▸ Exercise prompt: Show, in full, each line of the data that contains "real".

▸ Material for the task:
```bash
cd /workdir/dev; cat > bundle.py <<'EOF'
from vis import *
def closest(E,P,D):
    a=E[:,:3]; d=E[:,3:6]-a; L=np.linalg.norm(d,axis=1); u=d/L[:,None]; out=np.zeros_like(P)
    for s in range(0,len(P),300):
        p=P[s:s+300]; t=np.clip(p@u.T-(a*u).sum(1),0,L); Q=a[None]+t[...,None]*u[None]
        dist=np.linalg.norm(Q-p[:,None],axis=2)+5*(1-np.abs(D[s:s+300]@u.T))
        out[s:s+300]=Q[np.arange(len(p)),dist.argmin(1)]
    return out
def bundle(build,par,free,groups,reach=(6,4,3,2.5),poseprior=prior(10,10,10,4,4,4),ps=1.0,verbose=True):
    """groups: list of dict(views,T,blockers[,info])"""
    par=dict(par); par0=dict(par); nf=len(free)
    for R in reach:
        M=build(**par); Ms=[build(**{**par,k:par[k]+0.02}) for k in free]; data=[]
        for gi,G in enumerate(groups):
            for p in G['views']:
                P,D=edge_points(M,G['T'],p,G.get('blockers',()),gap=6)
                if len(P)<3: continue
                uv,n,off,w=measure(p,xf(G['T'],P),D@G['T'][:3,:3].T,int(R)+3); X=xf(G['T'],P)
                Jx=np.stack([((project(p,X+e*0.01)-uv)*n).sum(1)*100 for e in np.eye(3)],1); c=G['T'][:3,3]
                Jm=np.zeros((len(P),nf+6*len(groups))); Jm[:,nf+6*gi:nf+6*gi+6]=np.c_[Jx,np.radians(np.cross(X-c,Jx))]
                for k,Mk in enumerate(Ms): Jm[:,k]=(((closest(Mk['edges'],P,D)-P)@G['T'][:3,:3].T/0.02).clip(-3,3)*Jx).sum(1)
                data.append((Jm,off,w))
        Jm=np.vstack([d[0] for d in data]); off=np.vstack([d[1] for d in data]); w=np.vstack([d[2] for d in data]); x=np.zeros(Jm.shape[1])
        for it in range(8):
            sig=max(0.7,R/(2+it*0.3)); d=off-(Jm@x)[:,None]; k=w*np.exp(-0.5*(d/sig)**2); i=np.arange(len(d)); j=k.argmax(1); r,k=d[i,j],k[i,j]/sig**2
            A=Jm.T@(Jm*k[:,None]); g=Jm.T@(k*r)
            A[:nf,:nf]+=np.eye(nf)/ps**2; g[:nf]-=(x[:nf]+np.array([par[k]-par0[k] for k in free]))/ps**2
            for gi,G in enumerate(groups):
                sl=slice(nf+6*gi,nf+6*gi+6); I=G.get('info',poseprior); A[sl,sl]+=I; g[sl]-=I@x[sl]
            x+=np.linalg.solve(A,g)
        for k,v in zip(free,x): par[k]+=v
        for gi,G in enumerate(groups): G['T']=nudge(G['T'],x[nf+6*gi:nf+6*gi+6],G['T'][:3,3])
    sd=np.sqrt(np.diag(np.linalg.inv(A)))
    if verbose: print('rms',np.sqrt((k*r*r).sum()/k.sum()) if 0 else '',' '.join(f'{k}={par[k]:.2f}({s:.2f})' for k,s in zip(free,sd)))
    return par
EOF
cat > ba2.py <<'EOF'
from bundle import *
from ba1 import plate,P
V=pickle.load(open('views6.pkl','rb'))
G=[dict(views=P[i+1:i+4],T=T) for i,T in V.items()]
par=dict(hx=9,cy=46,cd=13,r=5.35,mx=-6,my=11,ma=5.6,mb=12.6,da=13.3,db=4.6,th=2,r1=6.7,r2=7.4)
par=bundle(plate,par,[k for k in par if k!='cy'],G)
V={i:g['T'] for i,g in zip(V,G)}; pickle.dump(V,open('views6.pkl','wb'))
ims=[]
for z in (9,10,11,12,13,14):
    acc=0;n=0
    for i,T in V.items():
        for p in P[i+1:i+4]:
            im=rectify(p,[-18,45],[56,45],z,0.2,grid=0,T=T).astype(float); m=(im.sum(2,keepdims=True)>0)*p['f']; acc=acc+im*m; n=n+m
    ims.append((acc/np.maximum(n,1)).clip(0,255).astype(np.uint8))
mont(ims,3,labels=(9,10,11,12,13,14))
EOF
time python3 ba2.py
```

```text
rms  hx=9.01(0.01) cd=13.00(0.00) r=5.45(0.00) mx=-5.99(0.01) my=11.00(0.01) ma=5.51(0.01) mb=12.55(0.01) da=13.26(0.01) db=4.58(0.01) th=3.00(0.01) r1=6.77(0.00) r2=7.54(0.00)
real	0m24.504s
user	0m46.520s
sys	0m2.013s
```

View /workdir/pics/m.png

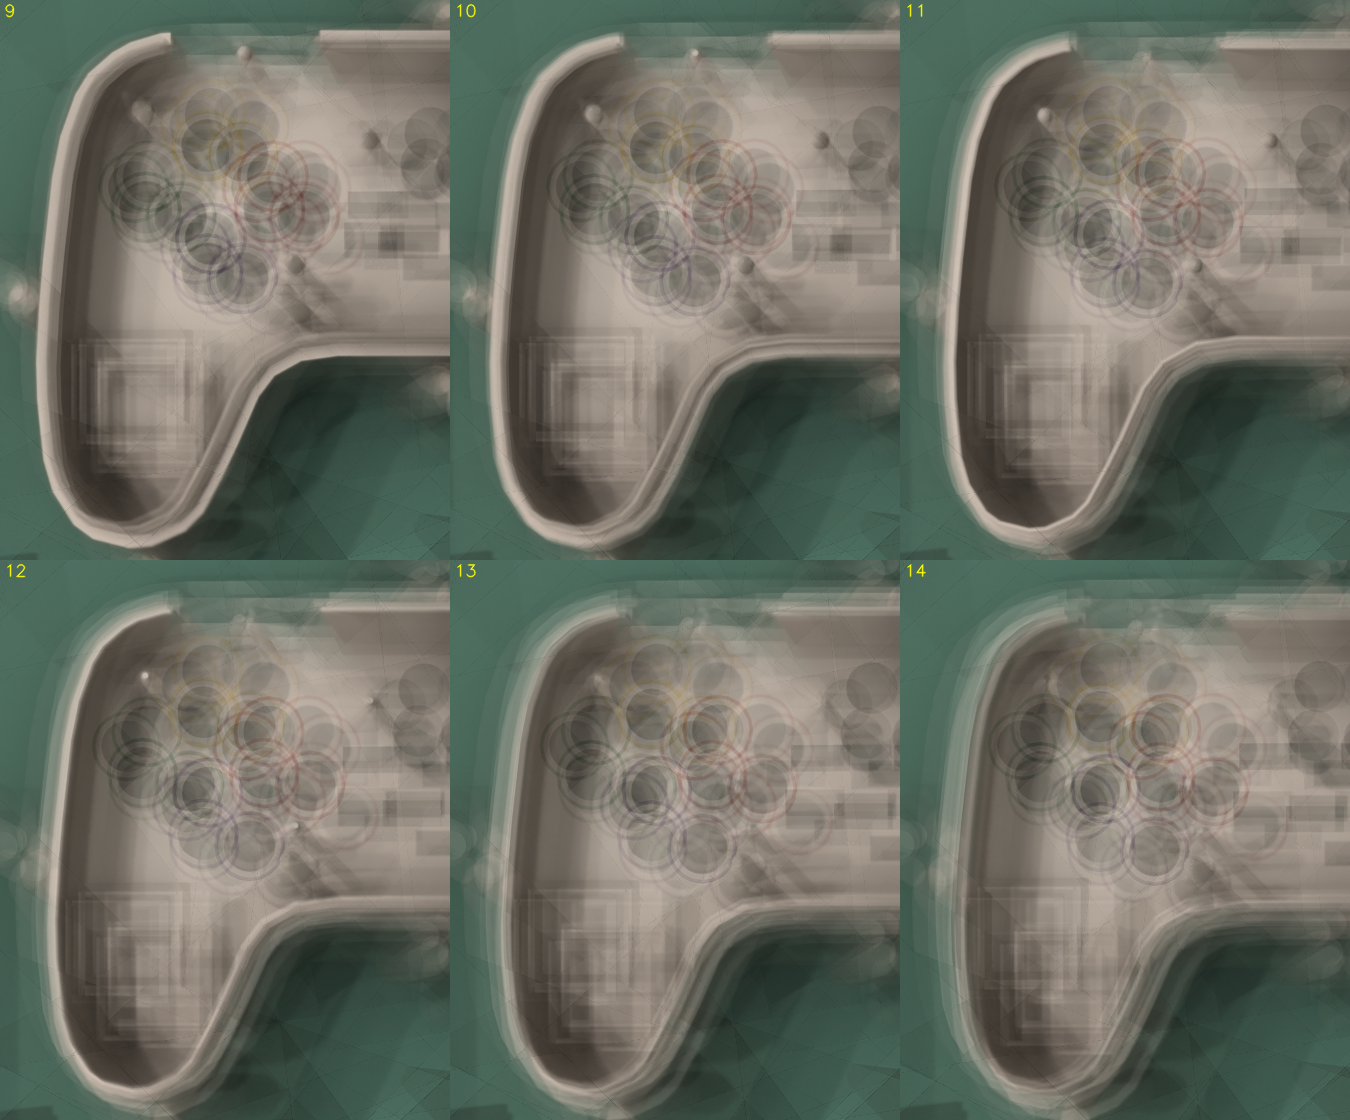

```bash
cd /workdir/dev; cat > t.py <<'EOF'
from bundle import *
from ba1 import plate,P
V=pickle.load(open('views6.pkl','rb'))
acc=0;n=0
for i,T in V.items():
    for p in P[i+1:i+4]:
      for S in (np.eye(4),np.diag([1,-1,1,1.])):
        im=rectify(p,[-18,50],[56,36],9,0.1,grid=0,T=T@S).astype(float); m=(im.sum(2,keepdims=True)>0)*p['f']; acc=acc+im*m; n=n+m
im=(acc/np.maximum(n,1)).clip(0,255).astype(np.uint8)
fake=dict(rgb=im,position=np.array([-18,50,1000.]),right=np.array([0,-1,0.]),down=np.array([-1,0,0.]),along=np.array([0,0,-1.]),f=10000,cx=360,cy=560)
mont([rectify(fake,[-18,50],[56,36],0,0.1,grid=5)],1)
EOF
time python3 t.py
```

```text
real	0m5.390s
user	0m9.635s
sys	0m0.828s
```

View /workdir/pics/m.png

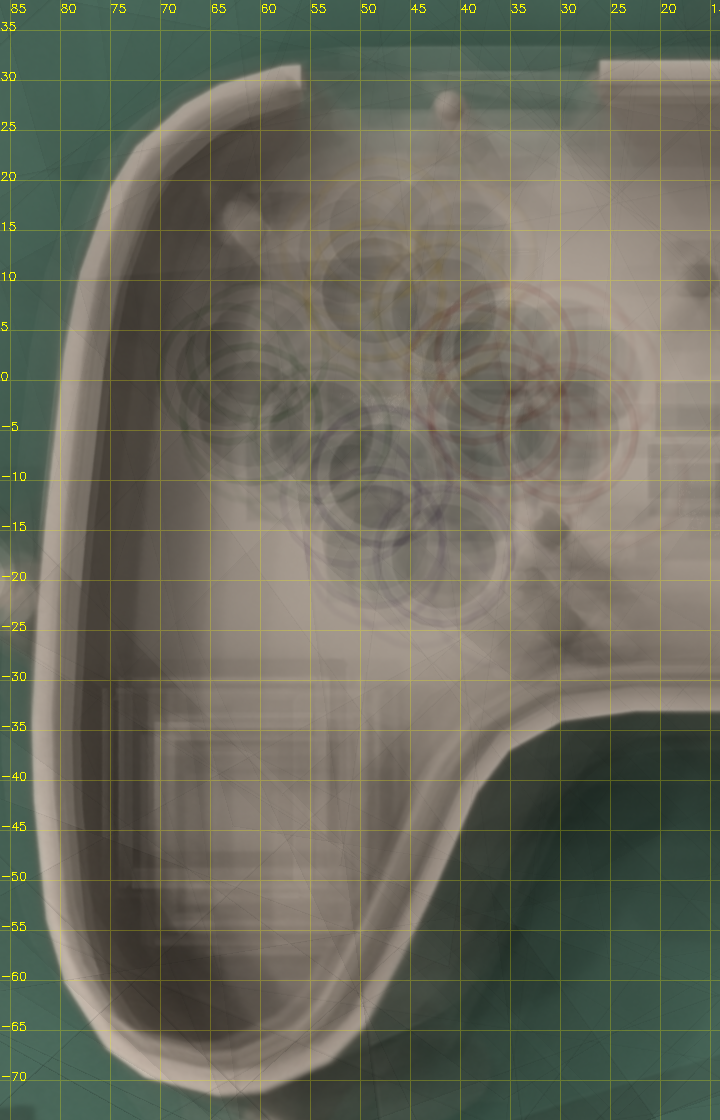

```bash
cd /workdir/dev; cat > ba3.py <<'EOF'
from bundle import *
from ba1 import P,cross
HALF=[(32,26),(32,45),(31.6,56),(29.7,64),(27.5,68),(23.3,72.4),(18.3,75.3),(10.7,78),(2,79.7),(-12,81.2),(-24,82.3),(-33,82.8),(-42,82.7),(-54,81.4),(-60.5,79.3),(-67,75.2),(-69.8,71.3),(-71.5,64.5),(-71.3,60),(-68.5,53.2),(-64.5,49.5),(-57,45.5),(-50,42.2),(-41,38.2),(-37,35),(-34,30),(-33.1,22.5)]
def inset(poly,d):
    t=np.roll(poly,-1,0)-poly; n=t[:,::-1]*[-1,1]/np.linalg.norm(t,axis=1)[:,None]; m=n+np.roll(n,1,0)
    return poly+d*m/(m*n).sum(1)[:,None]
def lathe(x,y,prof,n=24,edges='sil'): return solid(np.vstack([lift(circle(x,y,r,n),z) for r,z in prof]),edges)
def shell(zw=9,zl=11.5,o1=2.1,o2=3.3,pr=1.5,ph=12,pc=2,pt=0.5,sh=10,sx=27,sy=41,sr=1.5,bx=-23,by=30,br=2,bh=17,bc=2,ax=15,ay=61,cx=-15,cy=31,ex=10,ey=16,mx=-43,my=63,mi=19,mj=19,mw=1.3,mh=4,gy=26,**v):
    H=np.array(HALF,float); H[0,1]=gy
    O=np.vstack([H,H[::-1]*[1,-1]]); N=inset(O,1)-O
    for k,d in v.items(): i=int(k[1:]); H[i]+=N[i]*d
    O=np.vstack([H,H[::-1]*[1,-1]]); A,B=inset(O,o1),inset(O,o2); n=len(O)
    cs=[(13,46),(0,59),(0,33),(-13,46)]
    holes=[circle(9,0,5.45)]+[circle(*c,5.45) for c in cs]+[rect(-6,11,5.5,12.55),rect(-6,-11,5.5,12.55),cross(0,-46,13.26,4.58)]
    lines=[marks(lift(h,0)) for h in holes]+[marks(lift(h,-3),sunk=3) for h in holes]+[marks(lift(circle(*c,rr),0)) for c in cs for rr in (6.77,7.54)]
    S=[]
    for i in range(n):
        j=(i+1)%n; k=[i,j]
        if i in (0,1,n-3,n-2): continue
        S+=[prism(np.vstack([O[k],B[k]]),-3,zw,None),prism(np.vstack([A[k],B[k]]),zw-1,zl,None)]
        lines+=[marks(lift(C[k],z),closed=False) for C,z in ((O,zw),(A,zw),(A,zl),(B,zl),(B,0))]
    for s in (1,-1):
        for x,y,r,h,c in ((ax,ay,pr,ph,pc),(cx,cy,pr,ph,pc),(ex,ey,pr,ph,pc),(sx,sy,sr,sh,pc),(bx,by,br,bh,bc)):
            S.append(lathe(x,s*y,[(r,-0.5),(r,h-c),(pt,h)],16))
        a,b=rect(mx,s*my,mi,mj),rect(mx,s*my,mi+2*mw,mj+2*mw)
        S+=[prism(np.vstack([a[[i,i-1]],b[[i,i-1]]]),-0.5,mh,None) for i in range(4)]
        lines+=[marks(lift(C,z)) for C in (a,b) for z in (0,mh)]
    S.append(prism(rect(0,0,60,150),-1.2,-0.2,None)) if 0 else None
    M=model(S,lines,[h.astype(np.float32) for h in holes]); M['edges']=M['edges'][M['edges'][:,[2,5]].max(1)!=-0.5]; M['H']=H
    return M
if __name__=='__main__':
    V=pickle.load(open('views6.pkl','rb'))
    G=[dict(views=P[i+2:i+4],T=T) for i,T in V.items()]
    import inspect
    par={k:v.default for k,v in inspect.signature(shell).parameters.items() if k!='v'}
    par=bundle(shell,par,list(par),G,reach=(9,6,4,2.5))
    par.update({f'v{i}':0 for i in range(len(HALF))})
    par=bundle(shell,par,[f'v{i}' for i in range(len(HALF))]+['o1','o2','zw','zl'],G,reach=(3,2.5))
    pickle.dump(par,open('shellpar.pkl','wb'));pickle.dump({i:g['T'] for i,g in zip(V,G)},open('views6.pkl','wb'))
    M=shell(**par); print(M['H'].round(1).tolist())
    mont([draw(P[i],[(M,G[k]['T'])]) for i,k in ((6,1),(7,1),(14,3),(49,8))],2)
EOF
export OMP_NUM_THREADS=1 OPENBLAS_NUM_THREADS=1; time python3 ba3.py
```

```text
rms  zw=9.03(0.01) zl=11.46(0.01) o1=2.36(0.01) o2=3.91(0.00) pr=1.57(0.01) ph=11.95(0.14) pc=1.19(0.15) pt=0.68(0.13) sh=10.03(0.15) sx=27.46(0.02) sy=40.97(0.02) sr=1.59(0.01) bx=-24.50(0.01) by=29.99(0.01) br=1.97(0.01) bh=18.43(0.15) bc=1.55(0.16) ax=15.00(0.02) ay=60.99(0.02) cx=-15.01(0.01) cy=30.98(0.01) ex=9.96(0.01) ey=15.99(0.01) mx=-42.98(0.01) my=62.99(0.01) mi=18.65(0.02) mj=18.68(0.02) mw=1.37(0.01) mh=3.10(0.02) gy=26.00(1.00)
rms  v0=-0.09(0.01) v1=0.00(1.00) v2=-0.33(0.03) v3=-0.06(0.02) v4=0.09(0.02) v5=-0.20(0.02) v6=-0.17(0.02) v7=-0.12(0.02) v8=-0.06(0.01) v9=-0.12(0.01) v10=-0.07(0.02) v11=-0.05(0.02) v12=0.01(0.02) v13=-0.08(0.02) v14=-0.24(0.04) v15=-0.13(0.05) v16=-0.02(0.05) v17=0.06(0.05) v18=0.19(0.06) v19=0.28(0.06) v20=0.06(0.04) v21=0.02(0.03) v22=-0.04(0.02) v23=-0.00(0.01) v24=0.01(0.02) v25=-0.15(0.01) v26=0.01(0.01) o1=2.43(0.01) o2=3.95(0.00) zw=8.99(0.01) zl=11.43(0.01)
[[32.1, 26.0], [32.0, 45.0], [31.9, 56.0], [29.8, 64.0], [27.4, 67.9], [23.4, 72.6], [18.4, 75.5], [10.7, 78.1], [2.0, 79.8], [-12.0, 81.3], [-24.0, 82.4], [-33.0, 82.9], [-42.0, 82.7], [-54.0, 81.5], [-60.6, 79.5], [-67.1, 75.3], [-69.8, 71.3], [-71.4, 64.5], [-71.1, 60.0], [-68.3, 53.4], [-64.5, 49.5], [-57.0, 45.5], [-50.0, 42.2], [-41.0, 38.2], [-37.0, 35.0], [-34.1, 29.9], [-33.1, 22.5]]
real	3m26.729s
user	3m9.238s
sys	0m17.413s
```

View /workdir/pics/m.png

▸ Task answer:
real	0m24.504s
real	0m5.390s
real	3m26.729s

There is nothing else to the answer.